Веничка Ерофеев и новое юродство

В. Ерофеев

В. Ерофеев

Обаяние поэмы «Москва — Петушки» — в том числе и в зыбкой грани между персонажем и автором: неслучайно философ и литературовед Михаил Эпштейн посвятил мифу о Веничке Ерофееве отдельное эссе, пытаясь разобраться в том, почему так странно сложилась судьба этого незаурядного писателя. Там Ерофеев предстает как человек с большим потенциалом, который мог успеть гораздо больше, но добровольно встал на путь энтропии и саморазрушения. По воспоминаниям знакомых, он и в жизни вел себя в полном соответствии с утверждением из поэмы о том, что все на свете должно совершаться медленно и неправильно: «по капле выдавливал из себя энергию», культивировал вялость, кротость и малодушие, никогда никуда не торопился, среди идущих стоял, среди сидящих — лежал.

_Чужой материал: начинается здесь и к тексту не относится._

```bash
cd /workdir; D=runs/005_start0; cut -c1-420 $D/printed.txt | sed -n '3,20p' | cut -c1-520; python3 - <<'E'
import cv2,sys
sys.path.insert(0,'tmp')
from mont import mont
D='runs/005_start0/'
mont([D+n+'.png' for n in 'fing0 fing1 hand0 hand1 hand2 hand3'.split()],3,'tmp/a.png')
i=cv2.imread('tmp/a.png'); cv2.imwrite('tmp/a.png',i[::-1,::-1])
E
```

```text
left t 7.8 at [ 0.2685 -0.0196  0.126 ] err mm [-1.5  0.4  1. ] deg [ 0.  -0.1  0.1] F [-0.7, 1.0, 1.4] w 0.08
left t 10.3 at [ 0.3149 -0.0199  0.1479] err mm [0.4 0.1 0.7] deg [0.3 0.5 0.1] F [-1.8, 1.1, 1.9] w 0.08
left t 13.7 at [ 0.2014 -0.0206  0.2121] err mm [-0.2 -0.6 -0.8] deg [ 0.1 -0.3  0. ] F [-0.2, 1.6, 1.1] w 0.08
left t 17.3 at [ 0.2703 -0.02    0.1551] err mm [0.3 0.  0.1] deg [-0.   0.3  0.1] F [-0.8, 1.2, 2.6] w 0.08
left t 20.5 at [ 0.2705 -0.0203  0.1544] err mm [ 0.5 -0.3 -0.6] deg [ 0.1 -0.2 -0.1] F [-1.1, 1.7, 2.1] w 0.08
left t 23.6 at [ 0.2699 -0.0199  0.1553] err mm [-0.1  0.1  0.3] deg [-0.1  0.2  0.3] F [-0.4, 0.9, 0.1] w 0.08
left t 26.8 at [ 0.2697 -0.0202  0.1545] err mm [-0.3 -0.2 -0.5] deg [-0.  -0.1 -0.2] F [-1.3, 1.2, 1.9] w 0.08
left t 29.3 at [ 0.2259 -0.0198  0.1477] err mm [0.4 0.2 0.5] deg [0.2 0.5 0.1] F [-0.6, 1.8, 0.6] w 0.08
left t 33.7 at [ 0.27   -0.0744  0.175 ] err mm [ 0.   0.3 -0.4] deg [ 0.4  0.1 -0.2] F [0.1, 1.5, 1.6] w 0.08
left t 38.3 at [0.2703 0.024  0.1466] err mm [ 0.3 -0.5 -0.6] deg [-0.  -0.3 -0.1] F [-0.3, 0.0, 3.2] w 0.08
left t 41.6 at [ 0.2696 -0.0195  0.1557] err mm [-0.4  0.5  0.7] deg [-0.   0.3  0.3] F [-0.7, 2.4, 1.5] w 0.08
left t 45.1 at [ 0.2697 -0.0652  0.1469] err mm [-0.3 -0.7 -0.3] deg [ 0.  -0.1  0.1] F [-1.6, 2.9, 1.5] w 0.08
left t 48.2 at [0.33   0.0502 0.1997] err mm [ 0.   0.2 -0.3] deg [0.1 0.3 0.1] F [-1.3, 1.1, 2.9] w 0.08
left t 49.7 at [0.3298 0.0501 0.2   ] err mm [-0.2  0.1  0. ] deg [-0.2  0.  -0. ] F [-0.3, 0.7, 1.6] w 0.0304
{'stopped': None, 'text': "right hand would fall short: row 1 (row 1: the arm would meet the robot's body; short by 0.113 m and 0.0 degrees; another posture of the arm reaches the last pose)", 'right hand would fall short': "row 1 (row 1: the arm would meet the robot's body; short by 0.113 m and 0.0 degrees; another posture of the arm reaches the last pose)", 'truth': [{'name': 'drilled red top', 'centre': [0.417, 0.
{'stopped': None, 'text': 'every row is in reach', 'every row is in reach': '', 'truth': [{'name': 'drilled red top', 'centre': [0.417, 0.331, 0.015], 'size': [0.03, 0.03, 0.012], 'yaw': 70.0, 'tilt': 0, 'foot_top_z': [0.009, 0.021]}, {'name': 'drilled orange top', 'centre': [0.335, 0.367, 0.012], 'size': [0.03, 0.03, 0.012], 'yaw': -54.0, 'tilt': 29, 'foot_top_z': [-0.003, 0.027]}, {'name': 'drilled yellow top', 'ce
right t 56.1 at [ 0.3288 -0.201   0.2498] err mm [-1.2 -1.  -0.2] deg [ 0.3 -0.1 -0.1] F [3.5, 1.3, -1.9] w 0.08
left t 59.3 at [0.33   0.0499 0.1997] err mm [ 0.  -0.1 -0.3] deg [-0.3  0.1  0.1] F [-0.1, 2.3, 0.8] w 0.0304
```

Внутренние противоречия Ерофеева — большой талант, но неспособность полноценно реализоваться, врожденная деликатность и странные выходки, просветленность и пьянство — многие из его близких и исследователей восприняли как новую версию юродства, стремление вознестись над реальностью, пройдя путь от гордыни к кротости. «Выпивка — это способ сбить спесь с трезвого, который крепко стоит на ногах, говорит внятно и мерно, живет так, будто он телом и душой своей вполне владеет. А ну-ка, выпей, дружок, и увидишь, что не так уж все тебе покорно», — так сформулировал это Эпштейн. По словам очевидцев, Веня воспринимал собственное пьянство как определенного рода службу, в которой труда и мучений было намного больше, чем удовольствия. Причем одной из самых ценных составляющих процесса было похмелье, с таким смаком описанное в поэме «Москва — Петушки» — оно помогало отрешиться от бренного и выйти на новый уровень самосознания. Добился ли Веничка того, к чему стремился, или это стремление навязали ему романтически настроенные интерпретаторы — мы уже не узнаем, но жизнь Ерофеева оказалась не менее поэтичной, чем его знаменитое произведение.